Management believes that the Fund's current and future shareholders would be
better served if the objective of the Fund were changed to permit the Fund to
invest without restriction in global equity and debt securities. All percentage
limitations on investments in equity and debt securities would be eliminated and
the Fund would change its investment objective to seek long term capital
appreciation (without regard to current income).
The Fund's prospectus would be amended as follows to state the new investment
objective and strategies:
THE FUND'S INVESTMENT OBJECTIVE IS TO PROVIDE YOU WITH LONG TERM GROWTH OF
CAPITAL. IT INVESTS IN COMMON STOCKS ON A GLOBAL BASIS TO TAKE ADVANTAGE OF
INVESTMENT OPPORTUNITIES IN INTERNATIONAL TRADE, AND ECONOMIC AND POLITICAL
SITUATIONS. THE FUND MAY ALSO INVEST IN CASH, CASH EQUIVALENTS AND DEBT
SECURITIES OF DOMESTIC AND INTERNATIONAL GOVERNMENTS FINANCIAL INSTITUTIONS AND
CORPORATIONS IN RESPONSE TO FAVORABLE MARKET CONDITIONS.

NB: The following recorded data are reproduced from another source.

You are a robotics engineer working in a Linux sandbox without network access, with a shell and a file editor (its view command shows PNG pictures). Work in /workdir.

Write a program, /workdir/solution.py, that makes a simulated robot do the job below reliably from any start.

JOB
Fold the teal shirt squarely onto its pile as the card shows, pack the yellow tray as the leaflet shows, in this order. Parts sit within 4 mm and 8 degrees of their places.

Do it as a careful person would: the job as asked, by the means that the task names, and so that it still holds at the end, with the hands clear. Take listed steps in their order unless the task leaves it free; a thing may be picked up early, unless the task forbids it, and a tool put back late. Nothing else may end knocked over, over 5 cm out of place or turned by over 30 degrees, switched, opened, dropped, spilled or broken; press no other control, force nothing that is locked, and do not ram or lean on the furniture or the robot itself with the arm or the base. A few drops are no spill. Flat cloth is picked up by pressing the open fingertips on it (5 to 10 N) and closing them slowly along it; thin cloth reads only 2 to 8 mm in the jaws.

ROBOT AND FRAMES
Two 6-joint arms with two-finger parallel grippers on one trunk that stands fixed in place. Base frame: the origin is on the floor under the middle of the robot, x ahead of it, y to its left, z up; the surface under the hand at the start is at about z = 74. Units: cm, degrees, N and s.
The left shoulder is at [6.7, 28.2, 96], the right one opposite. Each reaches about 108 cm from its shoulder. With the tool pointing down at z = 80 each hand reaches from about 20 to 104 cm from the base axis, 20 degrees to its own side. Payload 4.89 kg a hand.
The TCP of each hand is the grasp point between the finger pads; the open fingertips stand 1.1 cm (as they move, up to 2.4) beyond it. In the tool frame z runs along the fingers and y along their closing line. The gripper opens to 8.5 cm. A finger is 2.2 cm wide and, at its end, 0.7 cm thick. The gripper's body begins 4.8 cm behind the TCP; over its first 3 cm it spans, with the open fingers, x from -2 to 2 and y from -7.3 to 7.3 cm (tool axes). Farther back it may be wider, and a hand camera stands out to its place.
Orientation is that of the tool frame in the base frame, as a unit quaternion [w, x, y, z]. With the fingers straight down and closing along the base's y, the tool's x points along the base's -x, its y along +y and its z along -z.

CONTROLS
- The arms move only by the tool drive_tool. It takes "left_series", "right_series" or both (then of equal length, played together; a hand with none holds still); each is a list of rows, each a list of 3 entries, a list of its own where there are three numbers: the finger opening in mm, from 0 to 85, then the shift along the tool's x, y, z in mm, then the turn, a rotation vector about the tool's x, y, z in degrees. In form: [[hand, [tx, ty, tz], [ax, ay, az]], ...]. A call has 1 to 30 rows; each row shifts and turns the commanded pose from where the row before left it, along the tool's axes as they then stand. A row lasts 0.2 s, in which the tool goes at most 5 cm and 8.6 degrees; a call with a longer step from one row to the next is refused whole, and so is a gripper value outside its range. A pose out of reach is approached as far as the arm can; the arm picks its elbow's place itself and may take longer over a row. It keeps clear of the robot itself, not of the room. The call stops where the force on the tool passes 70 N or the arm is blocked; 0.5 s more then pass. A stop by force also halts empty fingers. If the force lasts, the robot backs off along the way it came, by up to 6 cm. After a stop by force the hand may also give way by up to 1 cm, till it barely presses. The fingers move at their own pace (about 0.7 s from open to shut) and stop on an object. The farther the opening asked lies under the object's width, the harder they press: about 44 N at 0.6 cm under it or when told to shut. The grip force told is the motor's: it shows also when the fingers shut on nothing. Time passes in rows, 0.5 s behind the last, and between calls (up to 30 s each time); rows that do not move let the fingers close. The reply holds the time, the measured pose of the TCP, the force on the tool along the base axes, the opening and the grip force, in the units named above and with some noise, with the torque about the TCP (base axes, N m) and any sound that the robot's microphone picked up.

If the changes are approved by shareholders, the Fund will also change its name
to eliminate the word "Balanced".
Management believes that, by eliminating current income as a factor in the
selection of appropriate investments the Fund will be able to implement a more
focused and effective investment strategy. Management also believes that the
elimination of all percentage restrictions relating to investments in equity and
debt securities will maximize flexibility for achieving the objective of
long-term capital appreciation. Furthermore, management believes that these
changes will benefit those investors that desire to make their own asset
allocation decisions in structuring a personal portfolio that provides both
capital appreciation and current income. Finally, management believes that the
proposed changes will enhance the attractiveness of the Fund to new investors,
which will ultimately permit continued growth of assets and a reduction in the
per share operating expenses of the Fund.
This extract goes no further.